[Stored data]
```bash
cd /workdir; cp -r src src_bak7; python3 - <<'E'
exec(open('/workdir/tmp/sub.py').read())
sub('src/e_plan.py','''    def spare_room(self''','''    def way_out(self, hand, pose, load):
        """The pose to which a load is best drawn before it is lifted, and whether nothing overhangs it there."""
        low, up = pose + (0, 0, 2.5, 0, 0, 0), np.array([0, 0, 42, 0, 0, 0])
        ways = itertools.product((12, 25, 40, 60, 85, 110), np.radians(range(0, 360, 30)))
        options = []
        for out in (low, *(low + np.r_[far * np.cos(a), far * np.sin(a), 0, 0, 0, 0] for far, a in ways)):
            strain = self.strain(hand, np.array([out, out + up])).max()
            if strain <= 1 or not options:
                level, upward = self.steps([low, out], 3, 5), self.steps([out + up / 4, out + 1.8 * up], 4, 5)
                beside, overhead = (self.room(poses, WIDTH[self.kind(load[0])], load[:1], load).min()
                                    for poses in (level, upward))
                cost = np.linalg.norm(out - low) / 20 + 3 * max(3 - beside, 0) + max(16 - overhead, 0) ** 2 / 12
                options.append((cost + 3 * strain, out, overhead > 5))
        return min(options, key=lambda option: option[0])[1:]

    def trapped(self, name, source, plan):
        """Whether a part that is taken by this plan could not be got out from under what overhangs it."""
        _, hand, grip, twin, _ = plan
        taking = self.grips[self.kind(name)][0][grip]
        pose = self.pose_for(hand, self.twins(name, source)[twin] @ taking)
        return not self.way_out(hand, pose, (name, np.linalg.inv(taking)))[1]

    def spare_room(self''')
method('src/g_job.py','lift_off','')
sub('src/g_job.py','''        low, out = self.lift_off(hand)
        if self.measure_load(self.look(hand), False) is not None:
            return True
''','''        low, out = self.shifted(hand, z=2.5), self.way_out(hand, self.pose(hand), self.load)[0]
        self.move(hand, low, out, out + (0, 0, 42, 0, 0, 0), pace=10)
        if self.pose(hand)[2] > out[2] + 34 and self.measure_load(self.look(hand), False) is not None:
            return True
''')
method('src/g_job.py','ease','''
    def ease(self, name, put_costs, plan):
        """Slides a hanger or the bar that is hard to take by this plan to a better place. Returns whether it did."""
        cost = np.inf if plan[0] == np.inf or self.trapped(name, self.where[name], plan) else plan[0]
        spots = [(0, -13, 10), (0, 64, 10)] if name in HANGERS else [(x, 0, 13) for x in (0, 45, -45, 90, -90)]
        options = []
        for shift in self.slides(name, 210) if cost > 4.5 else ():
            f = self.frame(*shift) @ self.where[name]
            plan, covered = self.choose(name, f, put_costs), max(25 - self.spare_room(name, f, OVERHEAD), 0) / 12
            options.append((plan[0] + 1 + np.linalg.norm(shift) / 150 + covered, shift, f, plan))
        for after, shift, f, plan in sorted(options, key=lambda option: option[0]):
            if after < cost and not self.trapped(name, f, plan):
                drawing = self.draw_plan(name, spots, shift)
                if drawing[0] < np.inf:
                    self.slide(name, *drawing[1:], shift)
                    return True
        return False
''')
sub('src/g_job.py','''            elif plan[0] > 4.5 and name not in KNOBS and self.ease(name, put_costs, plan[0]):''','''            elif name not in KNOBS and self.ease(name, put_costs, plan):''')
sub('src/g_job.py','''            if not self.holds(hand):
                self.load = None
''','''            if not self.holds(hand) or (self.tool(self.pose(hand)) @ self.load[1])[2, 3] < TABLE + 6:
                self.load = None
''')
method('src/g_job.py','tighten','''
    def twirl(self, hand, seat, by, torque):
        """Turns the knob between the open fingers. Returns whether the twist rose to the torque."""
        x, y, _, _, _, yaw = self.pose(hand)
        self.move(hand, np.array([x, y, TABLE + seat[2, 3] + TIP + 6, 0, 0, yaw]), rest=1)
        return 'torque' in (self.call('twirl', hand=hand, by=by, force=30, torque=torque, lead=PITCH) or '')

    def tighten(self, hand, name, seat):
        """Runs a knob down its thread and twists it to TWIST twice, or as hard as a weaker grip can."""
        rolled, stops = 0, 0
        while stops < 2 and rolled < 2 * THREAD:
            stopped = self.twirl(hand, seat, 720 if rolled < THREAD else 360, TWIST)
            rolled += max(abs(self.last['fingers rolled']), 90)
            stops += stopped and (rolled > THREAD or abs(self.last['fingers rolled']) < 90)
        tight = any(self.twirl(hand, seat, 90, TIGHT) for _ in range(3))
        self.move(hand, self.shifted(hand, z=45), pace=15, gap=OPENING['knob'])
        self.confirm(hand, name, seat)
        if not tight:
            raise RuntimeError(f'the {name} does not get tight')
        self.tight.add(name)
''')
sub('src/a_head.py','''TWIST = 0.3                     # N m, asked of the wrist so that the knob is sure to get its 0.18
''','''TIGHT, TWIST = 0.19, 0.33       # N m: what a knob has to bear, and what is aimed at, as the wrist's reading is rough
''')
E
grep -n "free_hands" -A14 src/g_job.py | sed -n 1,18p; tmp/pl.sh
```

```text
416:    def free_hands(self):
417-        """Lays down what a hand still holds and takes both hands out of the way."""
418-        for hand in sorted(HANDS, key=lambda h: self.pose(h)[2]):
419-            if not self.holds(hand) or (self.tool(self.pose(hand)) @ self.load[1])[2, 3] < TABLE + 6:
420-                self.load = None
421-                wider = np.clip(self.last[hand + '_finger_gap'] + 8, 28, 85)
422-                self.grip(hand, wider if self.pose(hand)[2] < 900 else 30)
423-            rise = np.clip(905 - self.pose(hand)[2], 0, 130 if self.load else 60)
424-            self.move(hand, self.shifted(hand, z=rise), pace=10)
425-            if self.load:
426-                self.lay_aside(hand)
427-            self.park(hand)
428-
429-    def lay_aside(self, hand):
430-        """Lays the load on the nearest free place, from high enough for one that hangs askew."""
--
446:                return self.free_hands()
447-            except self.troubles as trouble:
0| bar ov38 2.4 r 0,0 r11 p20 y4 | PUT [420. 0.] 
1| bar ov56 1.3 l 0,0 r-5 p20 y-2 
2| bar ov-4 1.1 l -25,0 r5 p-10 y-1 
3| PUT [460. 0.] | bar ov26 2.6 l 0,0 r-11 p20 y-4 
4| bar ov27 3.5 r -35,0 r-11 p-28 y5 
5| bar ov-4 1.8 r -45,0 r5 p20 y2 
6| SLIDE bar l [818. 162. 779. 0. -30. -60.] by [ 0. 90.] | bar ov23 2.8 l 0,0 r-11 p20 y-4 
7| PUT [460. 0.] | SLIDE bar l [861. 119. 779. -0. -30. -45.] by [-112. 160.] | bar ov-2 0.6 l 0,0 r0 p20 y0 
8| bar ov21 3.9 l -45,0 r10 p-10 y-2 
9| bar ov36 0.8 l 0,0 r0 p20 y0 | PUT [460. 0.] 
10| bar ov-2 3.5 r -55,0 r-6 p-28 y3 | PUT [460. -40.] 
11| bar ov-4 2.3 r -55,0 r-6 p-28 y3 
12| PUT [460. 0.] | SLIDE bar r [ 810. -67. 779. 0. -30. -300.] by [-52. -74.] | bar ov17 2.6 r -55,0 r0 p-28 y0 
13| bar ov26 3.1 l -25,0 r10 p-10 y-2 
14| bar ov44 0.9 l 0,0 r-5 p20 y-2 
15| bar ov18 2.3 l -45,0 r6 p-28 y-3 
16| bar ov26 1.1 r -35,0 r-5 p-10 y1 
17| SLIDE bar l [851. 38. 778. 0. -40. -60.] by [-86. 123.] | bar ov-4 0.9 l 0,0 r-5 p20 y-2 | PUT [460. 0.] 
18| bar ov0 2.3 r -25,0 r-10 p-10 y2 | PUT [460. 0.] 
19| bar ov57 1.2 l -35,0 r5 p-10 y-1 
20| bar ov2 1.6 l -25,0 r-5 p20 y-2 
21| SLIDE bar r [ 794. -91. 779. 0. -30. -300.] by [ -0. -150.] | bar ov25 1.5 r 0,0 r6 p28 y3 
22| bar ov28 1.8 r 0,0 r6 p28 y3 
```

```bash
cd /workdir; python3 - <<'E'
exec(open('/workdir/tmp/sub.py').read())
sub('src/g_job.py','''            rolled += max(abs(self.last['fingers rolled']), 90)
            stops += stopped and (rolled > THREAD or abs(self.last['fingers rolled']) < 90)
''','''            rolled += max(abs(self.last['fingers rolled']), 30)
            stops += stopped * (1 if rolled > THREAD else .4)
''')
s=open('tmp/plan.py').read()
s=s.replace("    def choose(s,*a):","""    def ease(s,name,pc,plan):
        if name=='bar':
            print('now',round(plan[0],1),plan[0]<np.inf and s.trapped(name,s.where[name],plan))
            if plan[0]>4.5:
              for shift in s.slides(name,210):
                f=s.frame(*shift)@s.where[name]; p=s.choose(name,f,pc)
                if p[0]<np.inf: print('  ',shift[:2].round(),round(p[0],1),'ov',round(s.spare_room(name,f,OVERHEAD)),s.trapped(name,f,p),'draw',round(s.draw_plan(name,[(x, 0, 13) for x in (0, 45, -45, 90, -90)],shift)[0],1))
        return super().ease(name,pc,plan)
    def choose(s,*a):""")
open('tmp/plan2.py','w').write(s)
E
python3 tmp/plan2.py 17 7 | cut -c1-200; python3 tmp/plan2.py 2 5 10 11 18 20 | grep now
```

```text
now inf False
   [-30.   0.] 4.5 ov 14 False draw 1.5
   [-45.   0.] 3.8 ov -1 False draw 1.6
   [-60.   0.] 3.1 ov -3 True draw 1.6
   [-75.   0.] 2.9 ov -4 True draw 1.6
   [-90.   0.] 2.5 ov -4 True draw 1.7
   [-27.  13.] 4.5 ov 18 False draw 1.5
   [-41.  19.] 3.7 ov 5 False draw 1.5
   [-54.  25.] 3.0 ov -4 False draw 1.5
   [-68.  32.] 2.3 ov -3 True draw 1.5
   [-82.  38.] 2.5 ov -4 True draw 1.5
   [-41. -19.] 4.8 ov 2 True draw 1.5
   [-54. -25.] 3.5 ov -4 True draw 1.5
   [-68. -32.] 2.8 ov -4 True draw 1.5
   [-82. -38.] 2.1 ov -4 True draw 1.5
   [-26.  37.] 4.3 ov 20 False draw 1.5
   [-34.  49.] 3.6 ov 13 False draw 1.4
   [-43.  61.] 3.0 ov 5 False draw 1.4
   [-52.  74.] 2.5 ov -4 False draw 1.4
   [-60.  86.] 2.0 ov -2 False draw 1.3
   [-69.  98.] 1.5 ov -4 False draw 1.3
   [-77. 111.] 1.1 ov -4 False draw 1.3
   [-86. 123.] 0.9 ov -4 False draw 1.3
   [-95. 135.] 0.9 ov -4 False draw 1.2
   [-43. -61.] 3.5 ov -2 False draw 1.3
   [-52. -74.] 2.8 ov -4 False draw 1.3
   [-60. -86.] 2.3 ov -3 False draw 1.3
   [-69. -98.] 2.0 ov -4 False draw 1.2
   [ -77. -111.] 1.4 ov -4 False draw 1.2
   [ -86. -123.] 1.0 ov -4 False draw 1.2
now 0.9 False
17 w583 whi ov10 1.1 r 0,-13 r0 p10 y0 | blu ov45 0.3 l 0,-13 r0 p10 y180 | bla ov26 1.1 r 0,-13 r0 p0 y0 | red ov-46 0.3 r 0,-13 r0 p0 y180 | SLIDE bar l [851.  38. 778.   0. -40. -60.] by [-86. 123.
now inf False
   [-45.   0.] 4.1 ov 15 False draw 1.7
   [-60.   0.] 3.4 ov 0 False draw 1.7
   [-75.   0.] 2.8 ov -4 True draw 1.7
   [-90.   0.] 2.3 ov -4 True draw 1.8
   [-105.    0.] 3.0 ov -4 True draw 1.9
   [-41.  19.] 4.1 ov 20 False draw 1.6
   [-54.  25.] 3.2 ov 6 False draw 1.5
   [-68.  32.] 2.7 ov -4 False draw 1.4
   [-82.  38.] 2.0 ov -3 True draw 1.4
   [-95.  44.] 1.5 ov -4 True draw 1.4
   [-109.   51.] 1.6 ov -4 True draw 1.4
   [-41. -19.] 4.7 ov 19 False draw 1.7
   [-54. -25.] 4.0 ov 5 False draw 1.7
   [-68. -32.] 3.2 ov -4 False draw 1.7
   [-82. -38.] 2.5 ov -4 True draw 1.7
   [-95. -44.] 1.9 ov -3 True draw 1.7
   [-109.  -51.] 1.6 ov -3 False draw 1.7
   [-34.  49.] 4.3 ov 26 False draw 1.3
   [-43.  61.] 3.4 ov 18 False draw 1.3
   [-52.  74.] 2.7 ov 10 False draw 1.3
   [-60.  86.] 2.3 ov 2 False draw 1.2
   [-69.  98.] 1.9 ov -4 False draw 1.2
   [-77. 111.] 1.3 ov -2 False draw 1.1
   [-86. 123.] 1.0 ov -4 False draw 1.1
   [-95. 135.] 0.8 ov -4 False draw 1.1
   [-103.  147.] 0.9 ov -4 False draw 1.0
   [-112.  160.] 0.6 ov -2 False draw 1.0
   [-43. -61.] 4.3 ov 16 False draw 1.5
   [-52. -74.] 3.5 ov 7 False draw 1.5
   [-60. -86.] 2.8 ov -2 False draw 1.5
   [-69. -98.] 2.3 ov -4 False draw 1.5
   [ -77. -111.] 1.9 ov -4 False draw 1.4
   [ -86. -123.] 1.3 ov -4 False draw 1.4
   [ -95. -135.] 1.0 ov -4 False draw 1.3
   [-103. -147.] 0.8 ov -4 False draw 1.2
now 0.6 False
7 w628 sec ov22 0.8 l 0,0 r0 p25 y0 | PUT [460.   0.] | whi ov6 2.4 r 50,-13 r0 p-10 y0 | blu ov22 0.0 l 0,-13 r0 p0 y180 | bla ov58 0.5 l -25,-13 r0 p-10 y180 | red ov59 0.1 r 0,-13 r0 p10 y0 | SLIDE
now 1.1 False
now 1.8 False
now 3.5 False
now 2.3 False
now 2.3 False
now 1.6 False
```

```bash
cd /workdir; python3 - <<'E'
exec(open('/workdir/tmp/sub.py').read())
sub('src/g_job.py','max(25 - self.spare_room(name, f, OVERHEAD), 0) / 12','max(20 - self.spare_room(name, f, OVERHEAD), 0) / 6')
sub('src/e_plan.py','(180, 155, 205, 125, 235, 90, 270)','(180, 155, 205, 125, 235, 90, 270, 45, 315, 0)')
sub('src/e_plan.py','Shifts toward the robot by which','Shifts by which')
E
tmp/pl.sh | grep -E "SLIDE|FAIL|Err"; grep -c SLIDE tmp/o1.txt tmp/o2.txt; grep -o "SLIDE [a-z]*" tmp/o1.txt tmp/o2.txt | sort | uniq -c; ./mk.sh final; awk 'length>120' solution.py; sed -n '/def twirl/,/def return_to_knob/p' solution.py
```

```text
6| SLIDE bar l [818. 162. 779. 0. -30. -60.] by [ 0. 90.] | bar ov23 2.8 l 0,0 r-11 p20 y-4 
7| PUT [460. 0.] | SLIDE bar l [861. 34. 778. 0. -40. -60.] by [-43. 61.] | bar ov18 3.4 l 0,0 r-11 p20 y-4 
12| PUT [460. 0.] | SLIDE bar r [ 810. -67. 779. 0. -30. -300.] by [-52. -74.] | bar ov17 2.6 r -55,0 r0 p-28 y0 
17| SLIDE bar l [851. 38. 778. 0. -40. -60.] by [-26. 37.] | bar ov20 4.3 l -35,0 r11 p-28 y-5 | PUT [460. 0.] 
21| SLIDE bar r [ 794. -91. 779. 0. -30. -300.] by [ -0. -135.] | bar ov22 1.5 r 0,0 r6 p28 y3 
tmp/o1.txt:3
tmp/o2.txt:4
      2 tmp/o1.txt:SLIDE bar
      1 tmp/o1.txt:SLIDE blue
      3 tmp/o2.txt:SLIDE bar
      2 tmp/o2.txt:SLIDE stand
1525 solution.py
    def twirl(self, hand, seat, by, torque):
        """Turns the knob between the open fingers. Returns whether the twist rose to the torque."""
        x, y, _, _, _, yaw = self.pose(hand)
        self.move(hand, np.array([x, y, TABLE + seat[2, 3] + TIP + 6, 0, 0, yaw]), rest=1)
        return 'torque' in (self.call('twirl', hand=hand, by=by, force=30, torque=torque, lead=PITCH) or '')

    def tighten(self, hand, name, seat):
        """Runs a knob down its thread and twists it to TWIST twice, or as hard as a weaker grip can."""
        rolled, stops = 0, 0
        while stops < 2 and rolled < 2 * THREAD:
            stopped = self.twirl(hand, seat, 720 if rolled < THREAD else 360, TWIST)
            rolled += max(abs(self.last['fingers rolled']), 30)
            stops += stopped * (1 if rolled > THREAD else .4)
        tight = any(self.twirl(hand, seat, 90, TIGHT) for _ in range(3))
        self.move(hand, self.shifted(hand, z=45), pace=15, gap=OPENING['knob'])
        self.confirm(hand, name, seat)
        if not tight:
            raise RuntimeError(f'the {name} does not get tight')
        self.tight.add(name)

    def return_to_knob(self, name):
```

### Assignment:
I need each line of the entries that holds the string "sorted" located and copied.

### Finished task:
        for after, shift, f, plan in sorted(options, key=lambda option: option[0]):
418-        for hand in sorted(HANDS, key=lambda h: self.pose(h)[2]):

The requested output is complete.